Conformément aux exigences de l’esthétisme le plus pur, Oscar Wilde aurait tenu ces propos « On doit être une œuvre d’art ou porter une œuvre d’art » ce qui n’est pas étonnant pour un homme qui portait toujours des tenues très travaillées et qui, le premier sans doute, et cela jusqu’à la fin de sa vie, se comporta avec une véritable attitude de dandy. Même si ses contemporains le virent porter un tournesol en boutonnière du temps de sa « première période » il faisait passer l’esthétisme avant toute chose.
Un de ses portraits, une photographie de Napoléon Sarony en 1883, a été au centre d’un procès qui fit reconnaitre la photographie comme une œuvre d’art et depuis lors cette technique bénéficie de droits : de copyright et des droits d’auteur.
Cette photographie de Wilde prise lors de son premier séjour américain, séjour durant lequel il dispensa une série de conférences visant à familiariser le public américain aux ressorts de l’esthétisme britannique, a été au cœur d’un procès qui amènera Sarony à aller en justice pour faire reconnaître ses droits d’auteur.

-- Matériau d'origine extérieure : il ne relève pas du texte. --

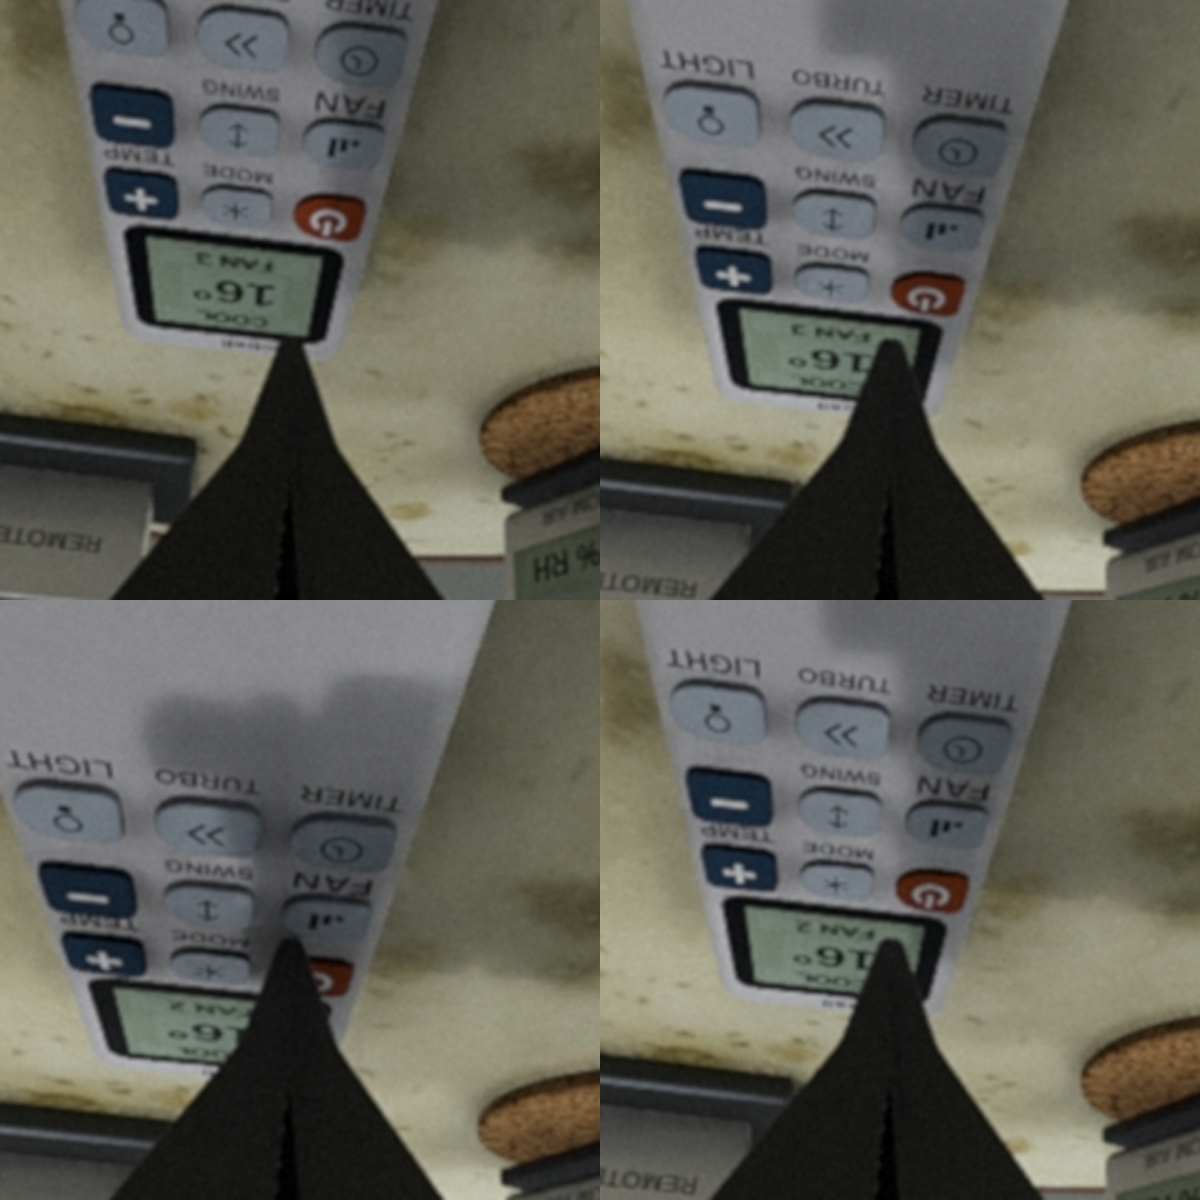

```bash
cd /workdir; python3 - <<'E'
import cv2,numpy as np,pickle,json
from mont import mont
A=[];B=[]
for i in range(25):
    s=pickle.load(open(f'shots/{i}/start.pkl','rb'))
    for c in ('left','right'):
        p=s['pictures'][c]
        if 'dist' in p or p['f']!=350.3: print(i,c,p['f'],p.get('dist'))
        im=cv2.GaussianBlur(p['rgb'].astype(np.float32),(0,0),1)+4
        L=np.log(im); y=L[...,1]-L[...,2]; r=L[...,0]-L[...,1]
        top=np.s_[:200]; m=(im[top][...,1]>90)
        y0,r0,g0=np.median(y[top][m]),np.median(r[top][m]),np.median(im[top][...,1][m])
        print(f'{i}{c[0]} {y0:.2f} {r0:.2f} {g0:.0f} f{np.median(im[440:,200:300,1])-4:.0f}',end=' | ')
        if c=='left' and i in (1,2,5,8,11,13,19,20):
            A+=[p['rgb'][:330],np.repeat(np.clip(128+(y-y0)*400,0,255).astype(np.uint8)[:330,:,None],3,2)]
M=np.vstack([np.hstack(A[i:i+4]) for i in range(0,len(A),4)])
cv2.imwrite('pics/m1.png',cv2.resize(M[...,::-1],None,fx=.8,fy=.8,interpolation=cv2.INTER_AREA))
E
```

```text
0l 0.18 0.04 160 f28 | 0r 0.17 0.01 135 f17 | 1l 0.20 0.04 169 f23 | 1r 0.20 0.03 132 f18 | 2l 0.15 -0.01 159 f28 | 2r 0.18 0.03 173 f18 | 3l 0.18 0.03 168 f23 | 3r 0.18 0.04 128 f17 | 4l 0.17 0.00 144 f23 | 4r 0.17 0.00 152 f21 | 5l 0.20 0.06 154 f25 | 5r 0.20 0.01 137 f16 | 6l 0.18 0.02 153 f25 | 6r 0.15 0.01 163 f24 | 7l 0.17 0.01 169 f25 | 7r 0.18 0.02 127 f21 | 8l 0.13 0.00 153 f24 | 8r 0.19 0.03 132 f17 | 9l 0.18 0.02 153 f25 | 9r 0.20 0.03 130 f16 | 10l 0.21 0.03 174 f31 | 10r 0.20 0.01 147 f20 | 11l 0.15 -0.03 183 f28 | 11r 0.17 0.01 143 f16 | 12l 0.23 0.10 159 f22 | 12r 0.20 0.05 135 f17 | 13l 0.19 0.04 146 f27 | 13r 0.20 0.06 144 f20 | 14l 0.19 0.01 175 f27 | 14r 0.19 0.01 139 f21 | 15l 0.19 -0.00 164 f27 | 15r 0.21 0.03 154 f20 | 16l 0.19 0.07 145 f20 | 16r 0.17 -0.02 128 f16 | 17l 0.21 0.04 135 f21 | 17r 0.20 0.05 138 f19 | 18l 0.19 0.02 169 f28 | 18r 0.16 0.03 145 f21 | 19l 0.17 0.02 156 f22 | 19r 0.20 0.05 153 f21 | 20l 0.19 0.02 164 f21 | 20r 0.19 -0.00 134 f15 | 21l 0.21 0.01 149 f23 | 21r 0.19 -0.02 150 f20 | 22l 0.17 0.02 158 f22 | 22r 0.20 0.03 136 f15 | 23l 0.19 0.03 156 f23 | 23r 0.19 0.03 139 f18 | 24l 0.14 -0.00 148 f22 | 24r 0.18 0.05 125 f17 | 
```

L’histoire est étonnante, la société Burrow-Giles Lithographic Company avait reproduit 85.000 exemplaires d’une photographie de Wilde pour en faire des « réclames » des publicités, sans l’accord de l’auteur de l’image.
Le photographe parvint à démontrer le statut d’œuvre d’art de son travail alors que Burrow-Giles Lithographic Company arguait qu’il ne s’agissait là que d’une simple reproduction mécanique de la réalité. La démonstration résida à démontrer l’importance de la valorisation de son travail scénographique, de la mise en œuvre esthétique du décor, du travail sur la lumière. Il obtient la protection de ses droits d’auteur et, dans la foulée, fit passer la photographie, juridiquement, au rang d’œuvre d’art. Oscar Wilde devenant ainsi une œuvre d’art au terme d’un procès au retentissement considérable, événements dans lesquels il continuera de se distinguer avec la fin tragique qu’on lui connait.
Pourquoi cette histoire comme premier article? parce que je n’ai jamais réussi à marquer intellectuellement la nuance et la différence entre l’art et l’artisanat, parce que l’art est partout ou on le cherche. Parce que l’esthétisme est trop souvent entre les mains d’experts et de personnes qui se sentent obligés de contraindre, de réduire, de délimiter.
Je voulais un espace ou il était possible de tout mélanger et sur lequel il est possible de tout aborder avec la légèreté d’un esthète. Chercher loin dans le passé des formes d’esthétisme industrialisées me semble donc être une piste, une première direction pour la trajectoire de ce blog. Et puis comme aujourd’hui la fin du XIXe siècle se partageait, d’une part, entre la foi dans la science et la modernité ; d’autre part, l’anxiété, le pessimisme devant des valeurs remises en cause par le matérialisme. Le culte de la beauté pour elle-même a semblé à certains une issue. L’esthétisme littéraire, le décadentisme, voire le symbolisme, sont des recherches pour échapper à un monde qu’il est difficile de suivre, de comprendre. Chez l’esthète, la beauté se veut absolue, s’imposant comme un style de vie – un précepte à appliquer.
Cette espace devra consigner la beauté rencontrée ici et là et il devra faire place belle à l’esthétisme, personne ne lit un premier article d’un nouveau né et il termine – limbus puerorum – dans les méandres du référencement Internet, il faudra donc écrire, retranscrire, produire et raconter. D’où l’importance d’être Constant? on verra.